The destination address at the front of a SpaceWire packet is used to route the packet through a network from the source node to the destination. There are two forms of addressing used in SpaceWire networks: path addressing and logical addressing.
Path addressing can best be understood using the simple analogy of providing directions to someone driving a car. To reach the destination you might suggest that the driver takes exit 2 at the first roundabout, exit 1 at the next roundabout, and finally exit 3 on the third roundabout. The driver will then have reached the required destination (see Figure 3). There is a direction to follow at each roundabout (take a particular exit). Together these directions describe the path from the initial position to the required destination. There is a list of directions to follow one for each roundabout. Once a direction has been followed it is crossed off the list and the next direction is followed at the next roundabout.

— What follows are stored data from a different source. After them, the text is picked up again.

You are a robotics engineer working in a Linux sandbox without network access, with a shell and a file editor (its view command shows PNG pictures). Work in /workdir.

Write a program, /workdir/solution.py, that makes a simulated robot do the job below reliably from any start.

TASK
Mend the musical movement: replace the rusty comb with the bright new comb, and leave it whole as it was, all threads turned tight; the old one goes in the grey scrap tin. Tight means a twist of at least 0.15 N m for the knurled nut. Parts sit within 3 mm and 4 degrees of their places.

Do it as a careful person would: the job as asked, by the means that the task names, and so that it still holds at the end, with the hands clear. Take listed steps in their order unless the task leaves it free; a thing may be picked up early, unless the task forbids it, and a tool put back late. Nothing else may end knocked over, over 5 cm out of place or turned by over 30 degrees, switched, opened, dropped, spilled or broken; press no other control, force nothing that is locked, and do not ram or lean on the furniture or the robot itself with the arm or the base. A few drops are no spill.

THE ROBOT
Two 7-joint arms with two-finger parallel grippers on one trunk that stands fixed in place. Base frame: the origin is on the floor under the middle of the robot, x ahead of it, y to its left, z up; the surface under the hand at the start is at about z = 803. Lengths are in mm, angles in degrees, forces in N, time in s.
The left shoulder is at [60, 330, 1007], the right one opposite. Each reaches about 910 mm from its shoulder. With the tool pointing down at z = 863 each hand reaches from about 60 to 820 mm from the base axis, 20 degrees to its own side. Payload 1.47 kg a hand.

In a SpaceWire network the roundabouts are routers and the roads connecting the roundabouts are the links connecting the routers (see Figure 3). The list of directions is attached to the front of the SpaceWire packet forming the destination address. The first direction is followed when the first router is encountered. This direction is simply a data character that specifies which port of the router the packet should be forwarded through. A router can have a maximum of 31 external ports (port numbers 1 to 31) and one internal configuration port (port number 0). The leading data character at the front of the packet is used to specify the port that the packet is to be forwarded through: if the leading data character is 3, the packet will be forwarded out port 3 of the router. Once the leading data character has been used to forward a packet, it is discarded as it is no longer needed. This reveals the next data character in the path address for routing the packet at the next router. Figure 3, shows how the path address at the start of the packet is modified as the packet goes through the network. Since a router can have a maximum of 31 ports along with an internal configuration port, each data character forming a path address is in the range 0 to 31.
Figure 3 Path Addressing
Logical addressing can also be understood using the analogy of giving directions to a car driver. Logical addressing is like saying to the driver, “follow the signs to Dundee at each of the roundabouts”. This, of course, requires appropriate signs to be placed at each roundabout and each destination has to have a name or identifier so that it can be recognised on the signs. The logical address analogy is illustrated in Figure 4.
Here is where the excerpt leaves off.